At the September 17 joint chamber luncheon, six of seven Kenai Peninsula Borough Assembly candidates for the Kenai, Sterling and Homer seats addressed the issue of the borough funding non-departmental organizations.
Starting with District 5, the Sterling and Funny River Road seat candidates:
LaDawn Druce…
Druce: “I do support defending of the non departments, KPTMC, Carts and EED I have always supported those and believe they should continue.”
Stan Welles…
Welles: “Preliminary questions would include: is it a class two borough function, second: is there a need for the service that justifies increasing assessments to taxpayers; can the service be provided more cost effectively by the private sector.”
Marty Anderson did not attend.
The single candidate for District 8, Homer seat, Kelly Cooper…

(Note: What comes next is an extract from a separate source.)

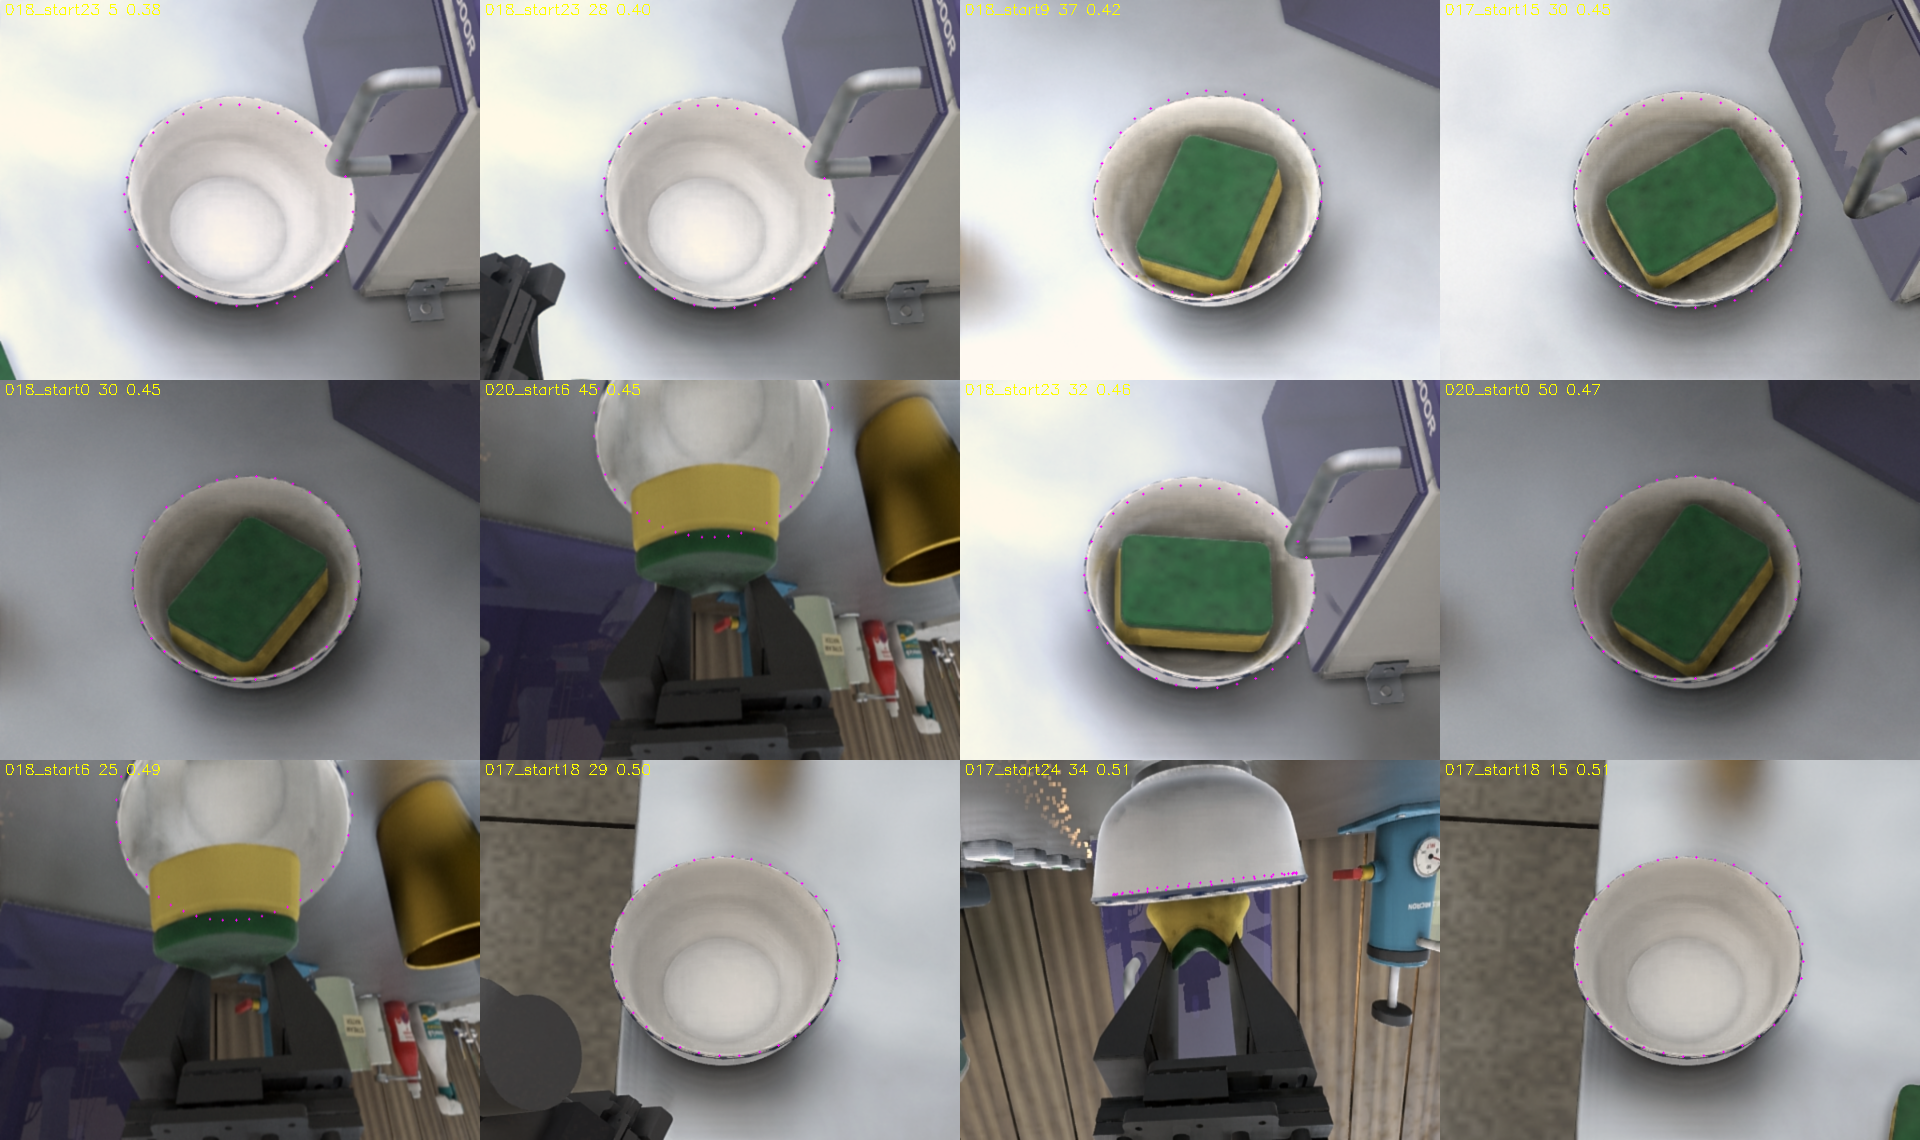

Cooper: “We’ve showed a pattern of funding those in the past and currently but I don’t think it should be an automatic guarantee that they’ll be funded, I’d like to see a measurable matrix where we know what kind of benefits we’re getting from those services.”
And District 2, Kenai seat, candidates starting with Jake Thompson…
Thompson: “But one thing that really bothers me about it, it was never put up to vote, taxpayers never got the opportunity to say we really like this organization, go ahead and take our tax money and use it for them.”
Blaine Gilman…
Gilman: “I believe in limited government and it’s very difficult sitting on the assembly to make a determination of which non-profits are deserving and which aren’t.”
And finally Grayling Bassett…
Bassett: “I mean if people have a problem with them maybe there’s questions about how they work that we should discuss but I’m not opposed to them.”